Heffelman v. Otsego Water-power Co.

78 Mich. 121 | Mich. | 1889

Lead Opinion

Campbell, J.

Plaintiff sued defendant for overflowing his land. It appeared that in 1866, in consequence of a dispute concerning flowage, an arbitration was had which resulted in an agreement whereby, in consideration of $75, a 99-years’ privilege was granted defendant to raise the water, according to the following terms:

The arbitrators have caused a survey to be made, and marks to be made by the county surveyor, which said marks are to designate the height to which the said water-power company, or their successors and representatives, are to raise the dam across the Kalamazoo river, and which marks are as follows: The first mark is at a point 30 and ll-lff inches above the height of the dam, and on the south side of the buttonwood tree 6 inches in diameter, 17 rods and 12 links south, and 14 links west, of the £ post on the north line of section 23, in said township and range. The second mark, 26-i inches above the dam, on a buttonwood stub 5 inches in diameter, south, 28 degrees west, from the first mark, and between the river and race. The third mark is on a level with the top of the dam or slash-boards, on an elm tree about 12 inches in diameter, and stands south, 50 degrees 10 minutes west, from the first mark, and between the race and river, — all as made and designated by Ira Chichester, county surveyor, September 3, 1866; and for a more particular description thereof reference is had to said record by said surveyor in his office, and in the register’s office of the county.”

The buttonwood tree is the only land-mark left. The only contention of any consequence is whether the mark on that tree is the mark of the water-level agreed upon, or 30 and 11-16 inches above it. Defendant claims the deed cannot be explained aliunde, and that the true mark is at the stipulated water-level, and not above it.

The Chichester survey is lost, but secondary evidence was let in, which seems to us to comply with all the legal rules for its admission. That survey very distinctly *123indicates, and the finding establishes, that the witness marks on the buttonwood tree, and stump were meant to be above the water-line to the extent named, and the elm-tree mark to be on, a level with it.

As this survey is referred to in the deed for greater certainty, it legally formed a part of it, and both should be construed together

But we see no ambiguity in the deed. No two of the tree marks are on the same level. If the buttonwood-tree mark should govern, the water would cover the stump mark, and rise two feet and a half above the elm mark. And if the buttonwood-tree mark should stand as the level, it would be surrounded by water up to that height, and not visible unless at lower water. It is certain that water could not at the same time be" at two different levels on the different sides of the stream, and no one would place land-marks where they could be of no possible practical use.

The deed could not be made worse by the introduction of testimony conforming to it, and defendant, even if the secondary evidence was incomplete, could not complain of an immaterial error.

The, judgment below conformed to the agreement, and must be affirmed, with costs.

Sherwood, O. J., Champlin and Morse, JJ., concurred. Long, J., did not sit.





Rehearing

In this case a rehearing was granted at the January term, 1890, and the following opinion was filed, February 30, 1890:

Campbell, J.

A rehearing of this case was allowed to defendant upon a claim that some matters in the record had been misapprehended.
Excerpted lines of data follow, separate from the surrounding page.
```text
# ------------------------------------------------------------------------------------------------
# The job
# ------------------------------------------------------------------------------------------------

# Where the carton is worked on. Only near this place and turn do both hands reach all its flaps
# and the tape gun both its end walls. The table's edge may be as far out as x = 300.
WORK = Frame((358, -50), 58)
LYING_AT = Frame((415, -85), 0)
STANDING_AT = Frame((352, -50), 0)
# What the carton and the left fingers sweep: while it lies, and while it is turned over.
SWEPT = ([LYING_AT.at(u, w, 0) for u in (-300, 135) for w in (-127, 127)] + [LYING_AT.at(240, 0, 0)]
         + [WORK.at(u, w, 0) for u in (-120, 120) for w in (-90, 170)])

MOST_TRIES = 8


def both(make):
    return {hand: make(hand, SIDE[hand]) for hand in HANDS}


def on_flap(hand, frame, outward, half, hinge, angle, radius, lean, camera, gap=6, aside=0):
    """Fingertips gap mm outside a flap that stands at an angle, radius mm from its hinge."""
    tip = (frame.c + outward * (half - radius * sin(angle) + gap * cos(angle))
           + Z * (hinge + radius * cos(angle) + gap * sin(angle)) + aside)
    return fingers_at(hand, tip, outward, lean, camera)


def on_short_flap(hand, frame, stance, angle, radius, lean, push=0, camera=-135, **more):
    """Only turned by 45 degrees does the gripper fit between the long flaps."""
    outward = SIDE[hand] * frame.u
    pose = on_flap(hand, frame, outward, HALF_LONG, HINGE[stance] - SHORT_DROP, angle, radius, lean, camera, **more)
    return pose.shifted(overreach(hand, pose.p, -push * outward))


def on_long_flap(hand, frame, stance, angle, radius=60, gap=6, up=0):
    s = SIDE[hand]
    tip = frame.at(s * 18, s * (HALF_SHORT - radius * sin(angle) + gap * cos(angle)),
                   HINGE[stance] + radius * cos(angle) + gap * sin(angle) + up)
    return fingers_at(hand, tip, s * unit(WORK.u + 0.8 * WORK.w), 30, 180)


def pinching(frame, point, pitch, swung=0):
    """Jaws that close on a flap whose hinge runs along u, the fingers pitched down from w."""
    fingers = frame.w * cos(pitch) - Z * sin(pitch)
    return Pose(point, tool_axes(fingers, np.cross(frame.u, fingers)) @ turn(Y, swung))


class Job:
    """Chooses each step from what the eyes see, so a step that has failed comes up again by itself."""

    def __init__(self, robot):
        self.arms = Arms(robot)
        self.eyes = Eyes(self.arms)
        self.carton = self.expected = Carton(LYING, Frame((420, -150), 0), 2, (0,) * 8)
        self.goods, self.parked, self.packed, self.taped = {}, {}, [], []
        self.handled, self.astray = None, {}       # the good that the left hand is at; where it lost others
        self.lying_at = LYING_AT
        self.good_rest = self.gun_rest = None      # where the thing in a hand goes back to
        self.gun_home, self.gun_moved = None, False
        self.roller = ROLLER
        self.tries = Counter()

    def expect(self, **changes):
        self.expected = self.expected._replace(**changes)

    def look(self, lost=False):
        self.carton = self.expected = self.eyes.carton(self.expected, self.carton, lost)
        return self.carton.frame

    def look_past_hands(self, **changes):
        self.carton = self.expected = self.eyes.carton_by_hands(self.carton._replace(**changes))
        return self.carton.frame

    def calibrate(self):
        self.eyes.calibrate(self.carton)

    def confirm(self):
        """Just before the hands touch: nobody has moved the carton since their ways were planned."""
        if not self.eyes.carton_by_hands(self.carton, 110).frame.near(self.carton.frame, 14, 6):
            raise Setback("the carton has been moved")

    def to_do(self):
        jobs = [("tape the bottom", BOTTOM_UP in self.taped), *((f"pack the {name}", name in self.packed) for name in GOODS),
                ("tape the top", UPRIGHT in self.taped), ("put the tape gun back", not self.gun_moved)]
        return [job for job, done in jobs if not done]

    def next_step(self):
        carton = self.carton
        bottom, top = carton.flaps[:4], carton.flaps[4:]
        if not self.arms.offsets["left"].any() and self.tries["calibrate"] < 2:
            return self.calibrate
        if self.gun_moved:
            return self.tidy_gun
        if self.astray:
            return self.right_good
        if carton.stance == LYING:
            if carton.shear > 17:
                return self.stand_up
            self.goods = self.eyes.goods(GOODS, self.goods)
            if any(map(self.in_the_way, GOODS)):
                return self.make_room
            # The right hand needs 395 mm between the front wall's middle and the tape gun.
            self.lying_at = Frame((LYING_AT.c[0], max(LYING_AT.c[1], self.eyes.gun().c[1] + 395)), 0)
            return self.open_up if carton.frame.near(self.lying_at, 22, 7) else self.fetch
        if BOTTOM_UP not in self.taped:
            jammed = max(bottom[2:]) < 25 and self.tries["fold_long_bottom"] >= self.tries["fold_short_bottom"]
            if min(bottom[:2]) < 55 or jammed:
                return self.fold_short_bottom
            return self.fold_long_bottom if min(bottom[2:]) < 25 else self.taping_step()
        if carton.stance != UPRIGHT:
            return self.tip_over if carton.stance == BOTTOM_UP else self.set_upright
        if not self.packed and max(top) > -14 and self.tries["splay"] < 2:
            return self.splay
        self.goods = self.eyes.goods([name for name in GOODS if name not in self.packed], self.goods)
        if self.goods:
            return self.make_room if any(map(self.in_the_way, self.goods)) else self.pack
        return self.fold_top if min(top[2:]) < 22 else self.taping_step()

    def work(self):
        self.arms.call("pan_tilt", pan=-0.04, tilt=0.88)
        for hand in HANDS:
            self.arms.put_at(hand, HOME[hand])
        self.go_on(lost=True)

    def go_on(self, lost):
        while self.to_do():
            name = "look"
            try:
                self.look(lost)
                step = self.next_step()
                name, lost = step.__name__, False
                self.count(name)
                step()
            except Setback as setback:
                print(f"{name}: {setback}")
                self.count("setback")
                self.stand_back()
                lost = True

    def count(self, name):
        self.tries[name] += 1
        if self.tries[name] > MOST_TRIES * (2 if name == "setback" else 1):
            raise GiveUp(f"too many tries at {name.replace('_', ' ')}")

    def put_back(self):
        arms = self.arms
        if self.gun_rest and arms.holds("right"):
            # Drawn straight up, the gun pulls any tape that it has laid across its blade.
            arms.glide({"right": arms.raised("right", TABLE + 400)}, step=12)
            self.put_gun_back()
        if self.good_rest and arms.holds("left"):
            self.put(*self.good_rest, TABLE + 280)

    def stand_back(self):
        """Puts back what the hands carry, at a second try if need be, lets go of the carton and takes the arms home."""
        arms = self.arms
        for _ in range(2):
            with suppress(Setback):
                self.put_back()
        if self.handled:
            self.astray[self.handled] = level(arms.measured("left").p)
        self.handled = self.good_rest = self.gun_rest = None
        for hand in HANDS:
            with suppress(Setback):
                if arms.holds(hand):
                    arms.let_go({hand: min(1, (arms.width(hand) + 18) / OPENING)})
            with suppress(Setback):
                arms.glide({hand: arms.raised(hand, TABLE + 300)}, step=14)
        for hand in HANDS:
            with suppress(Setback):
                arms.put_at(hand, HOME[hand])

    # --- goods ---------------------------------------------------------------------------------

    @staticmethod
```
On a re-argument, we have found no reason to change the views expressed *124in our former opinion, that defendants were not entitled to raise the water up to the marks on the buttonwood tree and stub mentioned in their grant or lease of the right of power, but, on the contrary, that the marks referred to in the lease were established as points or levels from which to measure downward, the number of inches specified, to the point or line beyond which the water could not be raised.

The judgment below will therefore stand affirmed, with costs of both hearings in this Court.

Champlin, C. J., Morse and Grant, JJ., concurred. Long, J., did not sit.